Breaking Ground Contemporary Dance Festival takes place at the Tempe Center for the Arts Jan. 19-20. Two L.A.-based dancer/choreographers, Jay Carlon and Julio Medina, who will be performing at the festival open up about their inspirations and projects.
Jay Carlon
As a young dancer who travels the world touring with Strange Fruit Circus Company (based in Melbourne, Australia), Jay Carlon finds himself sitting alone in airports quite a lot. During one layover in Russia, he decided to switch on his cell phone video camera and work on some moves. This inaugurated his “Dance Film Selfie” series, which he’s been working on four years.
“The project started out just as a silly, record-myself-and-post-online thing,” Carlon says. “But then, upon returning back to America, I found myself really excited about it.” As an archival series where he can document his travels, it also records the ways his body moves at a certain time in his life. It has also encouraged Carlon to take long, solitary walks.

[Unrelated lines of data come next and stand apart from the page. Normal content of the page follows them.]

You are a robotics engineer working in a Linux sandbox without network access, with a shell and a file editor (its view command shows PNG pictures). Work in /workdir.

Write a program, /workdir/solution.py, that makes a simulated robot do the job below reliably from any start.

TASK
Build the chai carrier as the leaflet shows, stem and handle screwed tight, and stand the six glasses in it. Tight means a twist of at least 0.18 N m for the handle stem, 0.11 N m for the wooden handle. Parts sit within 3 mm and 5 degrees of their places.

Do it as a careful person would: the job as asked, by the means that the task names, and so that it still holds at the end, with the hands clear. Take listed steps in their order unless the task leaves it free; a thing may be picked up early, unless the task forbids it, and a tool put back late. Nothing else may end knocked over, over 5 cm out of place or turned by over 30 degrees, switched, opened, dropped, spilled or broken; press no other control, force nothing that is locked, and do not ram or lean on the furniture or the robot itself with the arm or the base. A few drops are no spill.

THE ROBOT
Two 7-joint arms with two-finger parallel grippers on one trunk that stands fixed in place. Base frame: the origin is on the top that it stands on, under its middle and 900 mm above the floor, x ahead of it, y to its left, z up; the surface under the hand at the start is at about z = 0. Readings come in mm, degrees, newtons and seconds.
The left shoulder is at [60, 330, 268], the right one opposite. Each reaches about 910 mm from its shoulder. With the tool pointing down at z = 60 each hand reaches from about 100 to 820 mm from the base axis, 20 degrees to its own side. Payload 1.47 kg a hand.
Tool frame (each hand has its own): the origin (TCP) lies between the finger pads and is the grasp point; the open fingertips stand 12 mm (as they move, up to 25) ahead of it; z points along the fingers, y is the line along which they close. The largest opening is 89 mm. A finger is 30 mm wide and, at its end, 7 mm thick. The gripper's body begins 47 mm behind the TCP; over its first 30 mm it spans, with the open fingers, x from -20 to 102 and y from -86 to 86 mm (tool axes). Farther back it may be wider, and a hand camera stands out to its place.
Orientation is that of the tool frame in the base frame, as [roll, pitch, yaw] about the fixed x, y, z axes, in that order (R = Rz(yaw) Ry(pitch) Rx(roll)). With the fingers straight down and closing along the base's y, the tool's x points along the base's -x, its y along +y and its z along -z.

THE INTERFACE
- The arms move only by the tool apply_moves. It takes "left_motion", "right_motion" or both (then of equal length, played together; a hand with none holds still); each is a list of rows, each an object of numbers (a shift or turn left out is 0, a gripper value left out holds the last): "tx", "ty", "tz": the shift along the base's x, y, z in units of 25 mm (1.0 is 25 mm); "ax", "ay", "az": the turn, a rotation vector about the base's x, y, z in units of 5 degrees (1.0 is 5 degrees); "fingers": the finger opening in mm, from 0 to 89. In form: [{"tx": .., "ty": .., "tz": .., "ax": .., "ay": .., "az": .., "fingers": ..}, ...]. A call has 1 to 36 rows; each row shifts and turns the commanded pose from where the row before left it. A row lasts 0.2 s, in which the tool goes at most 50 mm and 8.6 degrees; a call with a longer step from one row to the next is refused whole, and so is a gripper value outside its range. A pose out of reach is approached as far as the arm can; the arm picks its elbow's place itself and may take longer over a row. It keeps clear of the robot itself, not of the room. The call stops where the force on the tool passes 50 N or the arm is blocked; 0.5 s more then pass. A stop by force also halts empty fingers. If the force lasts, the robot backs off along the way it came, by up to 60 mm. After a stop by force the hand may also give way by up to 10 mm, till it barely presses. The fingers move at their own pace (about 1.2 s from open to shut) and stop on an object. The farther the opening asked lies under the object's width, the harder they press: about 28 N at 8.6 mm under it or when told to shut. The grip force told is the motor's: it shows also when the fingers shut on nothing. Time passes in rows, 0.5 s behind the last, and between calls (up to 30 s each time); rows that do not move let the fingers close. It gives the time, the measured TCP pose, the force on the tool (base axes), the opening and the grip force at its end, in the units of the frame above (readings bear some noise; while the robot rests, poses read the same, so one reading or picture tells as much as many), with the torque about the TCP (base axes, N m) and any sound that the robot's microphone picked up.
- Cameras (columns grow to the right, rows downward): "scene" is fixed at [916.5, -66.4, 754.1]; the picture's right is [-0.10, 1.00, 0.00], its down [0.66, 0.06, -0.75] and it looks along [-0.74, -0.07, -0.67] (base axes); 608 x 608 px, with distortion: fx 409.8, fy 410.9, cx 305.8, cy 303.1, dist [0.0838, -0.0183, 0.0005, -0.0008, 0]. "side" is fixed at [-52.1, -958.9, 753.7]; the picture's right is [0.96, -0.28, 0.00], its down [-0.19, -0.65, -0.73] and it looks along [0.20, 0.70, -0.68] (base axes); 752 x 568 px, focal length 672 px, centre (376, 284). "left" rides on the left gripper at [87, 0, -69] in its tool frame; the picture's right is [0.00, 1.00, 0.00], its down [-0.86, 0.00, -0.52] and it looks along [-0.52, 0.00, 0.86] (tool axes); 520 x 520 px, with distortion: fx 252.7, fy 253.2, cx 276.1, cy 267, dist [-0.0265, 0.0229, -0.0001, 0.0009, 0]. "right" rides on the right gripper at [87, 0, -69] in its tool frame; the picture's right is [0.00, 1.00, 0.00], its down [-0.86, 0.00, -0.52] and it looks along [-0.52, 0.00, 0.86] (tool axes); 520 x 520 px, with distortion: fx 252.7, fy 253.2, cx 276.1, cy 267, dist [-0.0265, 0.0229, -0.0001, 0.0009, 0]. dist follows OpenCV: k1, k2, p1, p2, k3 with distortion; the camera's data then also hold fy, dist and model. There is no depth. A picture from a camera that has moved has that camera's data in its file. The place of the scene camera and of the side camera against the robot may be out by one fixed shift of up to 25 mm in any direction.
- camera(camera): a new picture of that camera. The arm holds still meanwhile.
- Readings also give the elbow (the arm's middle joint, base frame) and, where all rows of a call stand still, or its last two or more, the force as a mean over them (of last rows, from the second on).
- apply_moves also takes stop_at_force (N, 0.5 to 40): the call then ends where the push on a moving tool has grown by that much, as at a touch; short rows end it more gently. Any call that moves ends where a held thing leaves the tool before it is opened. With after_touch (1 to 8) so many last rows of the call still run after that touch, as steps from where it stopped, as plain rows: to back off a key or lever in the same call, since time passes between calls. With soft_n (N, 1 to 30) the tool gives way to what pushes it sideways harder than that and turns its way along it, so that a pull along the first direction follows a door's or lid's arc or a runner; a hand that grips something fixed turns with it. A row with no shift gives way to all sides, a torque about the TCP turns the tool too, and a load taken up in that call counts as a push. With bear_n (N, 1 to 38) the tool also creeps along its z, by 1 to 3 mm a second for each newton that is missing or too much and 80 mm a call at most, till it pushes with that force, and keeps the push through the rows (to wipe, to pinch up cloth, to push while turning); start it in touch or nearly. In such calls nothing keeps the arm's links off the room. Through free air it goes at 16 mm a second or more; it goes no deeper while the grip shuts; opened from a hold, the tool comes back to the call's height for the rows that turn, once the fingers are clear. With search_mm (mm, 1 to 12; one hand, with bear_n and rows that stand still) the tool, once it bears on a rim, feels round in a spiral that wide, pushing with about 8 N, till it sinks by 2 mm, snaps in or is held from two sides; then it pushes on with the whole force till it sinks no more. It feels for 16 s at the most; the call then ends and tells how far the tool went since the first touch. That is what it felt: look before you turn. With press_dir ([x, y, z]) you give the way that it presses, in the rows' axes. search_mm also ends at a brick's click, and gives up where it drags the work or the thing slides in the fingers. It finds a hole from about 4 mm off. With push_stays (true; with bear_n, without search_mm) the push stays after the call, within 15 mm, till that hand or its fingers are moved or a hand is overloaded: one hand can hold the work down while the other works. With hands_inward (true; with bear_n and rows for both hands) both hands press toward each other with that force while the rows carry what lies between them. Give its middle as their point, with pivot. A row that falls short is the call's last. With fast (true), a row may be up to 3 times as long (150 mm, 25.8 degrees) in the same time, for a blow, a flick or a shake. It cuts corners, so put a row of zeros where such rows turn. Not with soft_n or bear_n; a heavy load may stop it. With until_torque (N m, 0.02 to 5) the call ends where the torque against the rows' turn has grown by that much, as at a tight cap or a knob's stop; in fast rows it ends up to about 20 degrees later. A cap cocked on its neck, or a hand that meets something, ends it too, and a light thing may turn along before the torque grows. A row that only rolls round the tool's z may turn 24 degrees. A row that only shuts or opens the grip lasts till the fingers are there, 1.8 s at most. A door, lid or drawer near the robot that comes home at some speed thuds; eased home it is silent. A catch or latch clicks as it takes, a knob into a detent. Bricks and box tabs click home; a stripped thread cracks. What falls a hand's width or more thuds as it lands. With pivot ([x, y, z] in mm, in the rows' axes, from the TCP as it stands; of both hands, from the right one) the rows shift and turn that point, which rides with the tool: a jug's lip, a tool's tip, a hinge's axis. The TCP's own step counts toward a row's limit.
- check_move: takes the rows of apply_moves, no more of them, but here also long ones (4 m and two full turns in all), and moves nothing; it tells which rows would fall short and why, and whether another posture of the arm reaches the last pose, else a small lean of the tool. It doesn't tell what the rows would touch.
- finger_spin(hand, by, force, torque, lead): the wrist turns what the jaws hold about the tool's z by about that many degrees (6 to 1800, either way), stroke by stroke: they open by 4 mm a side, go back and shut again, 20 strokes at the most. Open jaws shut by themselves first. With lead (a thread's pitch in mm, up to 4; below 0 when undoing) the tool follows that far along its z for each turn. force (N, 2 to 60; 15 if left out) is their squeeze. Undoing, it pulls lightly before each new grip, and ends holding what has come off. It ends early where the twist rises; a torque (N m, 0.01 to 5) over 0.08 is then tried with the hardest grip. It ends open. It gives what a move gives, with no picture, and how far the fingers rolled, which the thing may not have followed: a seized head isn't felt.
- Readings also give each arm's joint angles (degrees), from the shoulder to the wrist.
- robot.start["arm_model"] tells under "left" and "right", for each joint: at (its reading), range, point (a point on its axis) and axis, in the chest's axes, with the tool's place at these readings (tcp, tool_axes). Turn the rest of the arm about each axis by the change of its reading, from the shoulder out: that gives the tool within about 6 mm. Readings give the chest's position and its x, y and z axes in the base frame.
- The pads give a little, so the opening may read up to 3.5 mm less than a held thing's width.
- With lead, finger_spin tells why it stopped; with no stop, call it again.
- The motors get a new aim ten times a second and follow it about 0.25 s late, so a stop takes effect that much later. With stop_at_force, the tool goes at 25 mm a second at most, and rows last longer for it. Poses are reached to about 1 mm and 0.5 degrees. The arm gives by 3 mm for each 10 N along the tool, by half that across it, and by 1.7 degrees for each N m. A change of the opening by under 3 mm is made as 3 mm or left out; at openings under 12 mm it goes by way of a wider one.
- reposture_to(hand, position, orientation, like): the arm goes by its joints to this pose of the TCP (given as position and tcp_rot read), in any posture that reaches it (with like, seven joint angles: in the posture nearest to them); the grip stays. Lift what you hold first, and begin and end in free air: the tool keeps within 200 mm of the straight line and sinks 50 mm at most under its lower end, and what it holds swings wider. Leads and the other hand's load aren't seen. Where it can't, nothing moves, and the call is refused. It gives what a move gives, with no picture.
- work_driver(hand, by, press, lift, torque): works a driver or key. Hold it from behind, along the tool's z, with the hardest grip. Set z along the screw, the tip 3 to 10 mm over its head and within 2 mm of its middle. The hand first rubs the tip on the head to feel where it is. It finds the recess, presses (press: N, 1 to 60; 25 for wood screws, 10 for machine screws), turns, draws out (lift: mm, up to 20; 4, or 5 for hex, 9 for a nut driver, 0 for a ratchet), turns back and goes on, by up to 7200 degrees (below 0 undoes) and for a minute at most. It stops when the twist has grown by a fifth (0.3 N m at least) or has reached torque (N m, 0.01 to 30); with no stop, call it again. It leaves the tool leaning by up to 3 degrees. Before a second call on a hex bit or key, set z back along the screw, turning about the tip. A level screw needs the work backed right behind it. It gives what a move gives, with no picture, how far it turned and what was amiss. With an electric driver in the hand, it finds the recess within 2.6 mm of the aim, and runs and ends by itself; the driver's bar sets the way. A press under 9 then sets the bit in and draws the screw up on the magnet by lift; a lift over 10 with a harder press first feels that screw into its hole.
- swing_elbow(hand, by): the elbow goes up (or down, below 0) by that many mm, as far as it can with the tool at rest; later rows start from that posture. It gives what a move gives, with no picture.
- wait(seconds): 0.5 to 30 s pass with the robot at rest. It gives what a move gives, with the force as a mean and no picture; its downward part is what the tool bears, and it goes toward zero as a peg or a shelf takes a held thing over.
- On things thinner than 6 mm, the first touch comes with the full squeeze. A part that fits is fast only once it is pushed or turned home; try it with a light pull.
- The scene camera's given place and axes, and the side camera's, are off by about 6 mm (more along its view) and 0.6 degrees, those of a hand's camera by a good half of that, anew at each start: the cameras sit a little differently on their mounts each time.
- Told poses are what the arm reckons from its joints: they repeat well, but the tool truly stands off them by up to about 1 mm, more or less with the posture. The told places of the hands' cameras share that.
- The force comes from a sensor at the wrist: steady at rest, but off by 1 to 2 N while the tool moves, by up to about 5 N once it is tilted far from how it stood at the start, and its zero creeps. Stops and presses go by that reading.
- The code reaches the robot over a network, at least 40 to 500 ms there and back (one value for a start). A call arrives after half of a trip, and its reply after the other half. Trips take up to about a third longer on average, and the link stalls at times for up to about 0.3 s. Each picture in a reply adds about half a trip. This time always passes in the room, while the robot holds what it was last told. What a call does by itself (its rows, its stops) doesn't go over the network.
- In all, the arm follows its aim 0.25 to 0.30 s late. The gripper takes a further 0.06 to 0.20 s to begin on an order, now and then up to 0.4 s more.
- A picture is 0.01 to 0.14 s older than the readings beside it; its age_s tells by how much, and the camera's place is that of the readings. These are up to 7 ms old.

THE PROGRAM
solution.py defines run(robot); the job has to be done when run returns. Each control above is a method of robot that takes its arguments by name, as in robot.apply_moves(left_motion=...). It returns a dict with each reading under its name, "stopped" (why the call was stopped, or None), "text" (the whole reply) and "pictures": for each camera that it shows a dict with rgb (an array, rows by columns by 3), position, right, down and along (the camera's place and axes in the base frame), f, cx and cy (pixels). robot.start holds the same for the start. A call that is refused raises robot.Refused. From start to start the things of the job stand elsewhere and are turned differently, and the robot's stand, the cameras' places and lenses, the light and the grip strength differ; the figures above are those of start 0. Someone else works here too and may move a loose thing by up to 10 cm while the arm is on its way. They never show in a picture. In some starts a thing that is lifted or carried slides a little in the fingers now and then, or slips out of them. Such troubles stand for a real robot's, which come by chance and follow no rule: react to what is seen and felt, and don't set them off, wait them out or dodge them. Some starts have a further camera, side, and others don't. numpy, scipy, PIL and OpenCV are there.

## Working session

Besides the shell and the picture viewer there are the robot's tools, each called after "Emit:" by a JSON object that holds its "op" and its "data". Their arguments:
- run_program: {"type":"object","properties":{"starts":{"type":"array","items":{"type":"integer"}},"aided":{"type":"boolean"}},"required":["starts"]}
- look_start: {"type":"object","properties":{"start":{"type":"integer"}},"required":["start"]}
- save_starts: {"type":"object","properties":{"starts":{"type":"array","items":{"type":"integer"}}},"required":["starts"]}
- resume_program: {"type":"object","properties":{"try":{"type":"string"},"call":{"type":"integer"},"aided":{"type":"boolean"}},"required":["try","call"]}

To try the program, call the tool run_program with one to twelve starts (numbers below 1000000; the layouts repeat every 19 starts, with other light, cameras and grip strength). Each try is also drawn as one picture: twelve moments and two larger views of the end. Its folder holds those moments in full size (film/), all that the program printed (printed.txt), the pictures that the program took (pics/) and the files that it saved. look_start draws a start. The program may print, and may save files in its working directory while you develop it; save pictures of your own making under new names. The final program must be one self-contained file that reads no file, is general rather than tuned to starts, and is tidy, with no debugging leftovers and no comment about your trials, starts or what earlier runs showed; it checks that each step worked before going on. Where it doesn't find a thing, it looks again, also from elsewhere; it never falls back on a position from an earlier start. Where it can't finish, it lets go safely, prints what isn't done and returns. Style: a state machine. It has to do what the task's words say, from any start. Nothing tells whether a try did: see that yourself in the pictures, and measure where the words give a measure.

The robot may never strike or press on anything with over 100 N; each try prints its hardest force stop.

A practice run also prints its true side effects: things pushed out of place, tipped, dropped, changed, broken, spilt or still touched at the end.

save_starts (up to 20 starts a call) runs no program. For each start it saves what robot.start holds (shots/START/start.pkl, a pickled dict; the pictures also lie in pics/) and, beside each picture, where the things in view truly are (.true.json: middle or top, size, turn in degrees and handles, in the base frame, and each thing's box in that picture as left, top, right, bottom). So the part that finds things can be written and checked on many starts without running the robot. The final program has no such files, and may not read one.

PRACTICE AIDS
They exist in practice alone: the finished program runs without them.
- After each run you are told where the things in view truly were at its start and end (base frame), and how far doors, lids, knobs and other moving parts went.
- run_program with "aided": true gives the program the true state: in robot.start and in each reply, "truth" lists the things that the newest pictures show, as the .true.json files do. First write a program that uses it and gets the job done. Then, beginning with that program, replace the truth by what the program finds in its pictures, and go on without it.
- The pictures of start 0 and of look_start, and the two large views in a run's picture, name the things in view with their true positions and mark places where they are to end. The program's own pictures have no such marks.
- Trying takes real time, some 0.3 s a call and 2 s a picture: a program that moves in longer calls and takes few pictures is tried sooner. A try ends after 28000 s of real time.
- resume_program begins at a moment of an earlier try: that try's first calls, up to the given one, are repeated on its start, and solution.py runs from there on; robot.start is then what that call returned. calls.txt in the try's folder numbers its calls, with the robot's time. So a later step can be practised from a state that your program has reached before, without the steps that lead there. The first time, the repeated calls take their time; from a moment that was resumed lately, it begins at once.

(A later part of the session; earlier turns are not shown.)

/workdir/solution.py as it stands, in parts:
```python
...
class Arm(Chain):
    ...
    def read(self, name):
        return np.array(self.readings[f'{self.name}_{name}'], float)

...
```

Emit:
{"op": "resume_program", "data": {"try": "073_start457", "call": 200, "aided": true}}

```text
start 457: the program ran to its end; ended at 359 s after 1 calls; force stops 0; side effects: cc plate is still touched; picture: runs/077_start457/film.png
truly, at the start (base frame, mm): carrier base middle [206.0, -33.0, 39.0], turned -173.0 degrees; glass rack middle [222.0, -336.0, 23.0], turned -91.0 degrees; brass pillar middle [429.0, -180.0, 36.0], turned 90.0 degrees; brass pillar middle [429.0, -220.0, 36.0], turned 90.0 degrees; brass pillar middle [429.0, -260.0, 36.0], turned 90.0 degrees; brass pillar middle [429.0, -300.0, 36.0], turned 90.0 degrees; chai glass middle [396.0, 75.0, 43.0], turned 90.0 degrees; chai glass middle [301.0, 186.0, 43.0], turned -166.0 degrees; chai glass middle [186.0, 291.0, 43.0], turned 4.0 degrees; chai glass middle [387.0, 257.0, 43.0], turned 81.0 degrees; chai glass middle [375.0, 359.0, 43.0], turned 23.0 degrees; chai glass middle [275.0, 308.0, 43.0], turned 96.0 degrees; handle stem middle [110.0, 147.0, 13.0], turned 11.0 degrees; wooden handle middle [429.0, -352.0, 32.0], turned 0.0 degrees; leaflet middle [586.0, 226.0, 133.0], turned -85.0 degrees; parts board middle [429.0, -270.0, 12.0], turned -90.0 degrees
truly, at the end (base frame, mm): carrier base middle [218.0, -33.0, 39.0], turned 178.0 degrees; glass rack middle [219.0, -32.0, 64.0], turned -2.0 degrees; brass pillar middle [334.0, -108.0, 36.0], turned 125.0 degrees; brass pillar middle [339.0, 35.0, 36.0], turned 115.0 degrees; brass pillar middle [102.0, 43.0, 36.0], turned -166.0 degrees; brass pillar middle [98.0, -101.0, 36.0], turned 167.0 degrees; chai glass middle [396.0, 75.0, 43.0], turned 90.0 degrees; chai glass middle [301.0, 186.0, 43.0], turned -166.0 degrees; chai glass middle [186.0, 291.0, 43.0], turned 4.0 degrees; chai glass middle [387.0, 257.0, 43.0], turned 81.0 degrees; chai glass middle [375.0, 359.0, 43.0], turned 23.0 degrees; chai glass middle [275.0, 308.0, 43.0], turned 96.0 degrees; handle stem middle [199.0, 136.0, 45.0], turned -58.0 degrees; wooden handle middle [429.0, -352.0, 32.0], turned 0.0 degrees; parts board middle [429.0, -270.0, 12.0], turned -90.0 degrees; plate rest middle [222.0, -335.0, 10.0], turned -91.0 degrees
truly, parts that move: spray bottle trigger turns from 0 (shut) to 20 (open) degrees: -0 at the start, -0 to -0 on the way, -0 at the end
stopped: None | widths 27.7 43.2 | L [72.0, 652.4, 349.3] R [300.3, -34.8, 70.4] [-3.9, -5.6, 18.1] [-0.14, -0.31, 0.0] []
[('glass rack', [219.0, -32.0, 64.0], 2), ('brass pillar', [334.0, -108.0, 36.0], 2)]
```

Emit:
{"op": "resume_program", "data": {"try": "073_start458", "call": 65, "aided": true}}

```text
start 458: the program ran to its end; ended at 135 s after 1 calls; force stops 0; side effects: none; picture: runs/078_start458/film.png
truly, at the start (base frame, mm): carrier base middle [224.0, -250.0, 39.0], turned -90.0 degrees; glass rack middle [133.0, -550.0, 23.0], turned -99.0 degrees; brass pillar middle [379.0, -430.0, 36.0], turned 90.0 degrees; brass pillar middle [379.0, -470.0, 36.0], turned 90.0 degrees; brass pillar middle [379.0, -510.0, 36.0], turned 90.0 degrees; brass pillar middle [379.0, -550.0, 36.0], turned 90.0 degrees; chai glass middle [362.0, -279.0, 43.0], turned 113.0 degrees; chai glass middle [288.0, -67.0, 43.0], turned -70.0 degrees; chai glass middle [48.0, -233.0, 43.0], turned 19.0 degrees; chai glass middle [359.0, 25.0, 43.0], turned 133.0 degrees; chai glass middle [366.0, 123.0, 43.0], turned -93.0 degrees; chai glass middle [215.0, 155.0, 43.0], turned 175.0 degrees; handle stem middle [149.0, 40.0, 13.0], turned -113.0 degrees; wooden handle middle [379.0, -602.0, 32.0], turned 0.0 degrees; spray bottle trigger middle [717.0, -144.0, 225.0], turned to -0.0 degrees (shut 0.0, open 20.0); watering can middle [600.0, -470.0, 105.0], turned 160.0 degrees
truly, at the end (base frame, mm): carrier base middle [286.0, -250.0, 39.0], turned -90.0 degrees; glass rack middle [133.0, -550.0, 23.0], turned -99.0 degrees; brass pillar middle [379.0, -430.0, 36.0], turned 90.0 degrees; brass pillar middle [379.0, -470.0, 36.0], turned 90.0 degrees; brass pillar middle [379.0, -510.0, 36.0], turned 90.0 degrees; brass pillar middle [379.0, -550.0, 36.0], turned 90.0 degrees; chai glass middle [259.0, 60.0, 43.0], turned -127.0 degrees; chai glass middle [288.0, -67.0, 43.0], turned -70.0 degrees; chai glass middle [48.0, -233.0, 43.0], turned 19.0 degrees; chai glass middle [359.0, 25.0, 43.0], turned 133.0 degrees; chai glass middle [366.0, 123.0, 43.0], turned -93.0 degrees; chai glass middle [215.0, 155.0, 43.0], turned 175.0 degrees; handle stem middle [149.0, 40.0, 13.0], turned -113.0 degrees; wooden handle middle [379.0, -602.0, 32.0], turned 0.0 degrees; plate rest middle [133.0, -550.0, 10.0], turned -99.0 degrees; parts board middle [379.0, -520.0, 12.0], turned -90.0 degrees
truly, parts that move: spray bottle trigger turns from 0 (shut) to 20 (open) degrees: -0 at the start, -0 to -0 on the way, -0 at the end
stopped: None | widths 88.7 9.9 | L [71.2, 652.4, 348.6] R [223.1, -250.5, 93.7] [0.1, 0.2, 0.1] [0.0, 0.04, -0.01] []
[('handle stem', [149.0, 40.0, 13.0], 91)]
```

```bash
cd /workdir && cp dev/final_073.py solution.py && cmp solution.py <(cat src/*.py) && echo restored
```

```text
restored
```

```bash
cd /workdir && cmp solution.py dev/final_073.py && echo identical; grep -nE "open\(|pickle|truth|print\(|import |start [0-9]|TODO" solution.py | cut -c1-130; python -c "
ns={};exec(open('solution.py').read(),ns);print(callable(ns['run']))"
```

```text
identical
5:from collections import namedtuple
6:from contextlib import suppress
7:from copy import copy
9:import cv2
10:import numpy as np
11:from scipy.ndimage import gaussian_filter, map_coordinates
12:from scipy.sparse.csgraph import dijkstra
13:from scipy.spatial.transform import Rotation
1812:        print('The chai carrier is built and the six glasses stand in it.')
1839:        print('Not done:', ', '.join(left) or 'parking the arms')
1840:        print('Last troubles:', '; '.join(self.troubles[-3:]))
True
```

He’s not looking for an audience, but just the right location. “It’s not like I’m busking; it’s not like I’m asking for tips. I’m just activating a location.”
Carlon recently founded a performance company in L.A. and staged a large show at the beach in Santa Monica this past October. He worked with 40 performers and had them emerge from the ocean. He will bring his “Dance Film Selfie” live to Breaking Ground, dancing to songs he chose because they evoke emotion, carry nostalgia and feel familiar to him.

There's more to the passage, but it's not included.